Too little too late maybe, but in truth I dont know enough about what the police and the Government could have done, should have done or if they did in fact ignore the trends, to offer comment.
But if one who is familiar with the goings on in the Middle East did not expect some form of push back that would be damning of who ever is supposed to manage our security.
But I agree that implementing my idea would not be easy but as I said it would be a matter for our leaders to guide the response and really they can do that you know.
Not shining a light on a situation has more chance of others not following suit I would think, whereas how many other nutters now think what a great idea it is to commit a terrorist act to make the head lines.
But as you observe it would not be easy to hide motivation but again change can happen. Folk will be less interested in a criminal act than a terrorist act.
The whole point of terror attack is to cause fear and again starving them of oxygen would seem most reasonable.
Anyways thanks for discussing this with me and thanks for remaining most civil. And dont mistake me for one of those folk who look for reasons to minimise sentencing as I would support the death penalty if it came up for a vote... for all crimes I would cure or cull.
Anyways give him a fair trial then hang him.
alex
xelasnave
23-12-2017, 04:55 PM
One more thing.
I dont notice any other trials where the motive comes out in the news.
And there is good reason for that.
Can you imagine the lawyer for the accused asking.

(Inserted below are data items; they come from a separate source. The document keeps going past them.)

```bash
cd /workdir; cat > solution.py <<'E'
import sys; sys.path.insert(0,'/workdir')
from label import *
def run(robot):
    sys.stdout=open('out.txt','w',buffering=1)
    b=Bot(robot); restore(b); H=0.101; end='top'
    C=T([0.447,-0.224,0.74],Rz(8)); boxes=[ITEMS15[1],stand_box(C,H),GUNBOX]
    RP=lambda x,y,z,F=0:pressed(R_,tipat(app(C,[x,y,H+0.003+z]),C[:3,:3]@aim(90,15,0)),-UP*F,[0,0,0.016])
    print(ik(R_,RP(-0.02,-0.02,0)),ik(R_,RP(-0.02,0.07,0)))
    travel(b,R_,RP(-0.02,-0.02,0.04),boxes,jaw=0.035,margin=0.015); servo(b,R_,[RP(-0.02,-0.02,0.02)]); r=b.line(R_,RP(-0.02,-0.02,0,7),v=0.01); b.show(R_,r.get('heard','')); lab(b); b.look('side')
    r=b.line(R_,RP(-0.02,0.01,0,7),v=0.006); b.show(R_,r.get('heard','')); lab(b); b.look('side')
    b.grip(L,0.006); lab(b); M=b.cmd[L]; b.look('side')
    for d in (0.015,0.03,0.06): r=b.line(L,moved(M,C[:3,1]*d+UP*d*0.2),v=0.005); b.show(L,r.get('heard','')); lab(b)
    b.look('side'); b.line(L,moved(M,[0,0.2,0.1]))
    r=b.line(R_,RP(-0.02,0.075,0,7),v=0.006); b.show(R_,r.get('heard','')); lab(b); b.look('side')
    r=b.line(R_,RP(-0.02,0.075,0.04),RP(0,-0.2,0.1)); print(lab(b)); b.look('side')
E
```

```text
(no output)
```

Where did you hear about this matter.
on the news.
what did you hear?
I heard the accussed was a terrorist and ran down people.
Lawyer. And what do you think about terrorists.
I bet that answer would have the lawyer seeking the removal of that person from the panel.
alex
AndrewJ
23-12-2017, 05:35 PM
Gday Alex
Part of me agrees with this bit, but only in the time between being charged until the trial starts. ie, you apparently can report on the motive "during" the trial, if it was brought up and answered in the trial.
You only have to listen to the likes of Faine/Epstein/Mitchell forensically interrogating witnesses down here when something happens, then going quiet once charged. ie Once charged eveyone has to forget anything they heard and once convicted/found innocent, its fair game again, but the damage has already beeen done, as google doesnt forget.
Perhaps its time to get rid of jury trials as the current social media phenomenon has completely bypassed the way the justice system works.
I always wondered why everyone but the judiciary has had to "move with the times" to get around the disruption of new technology.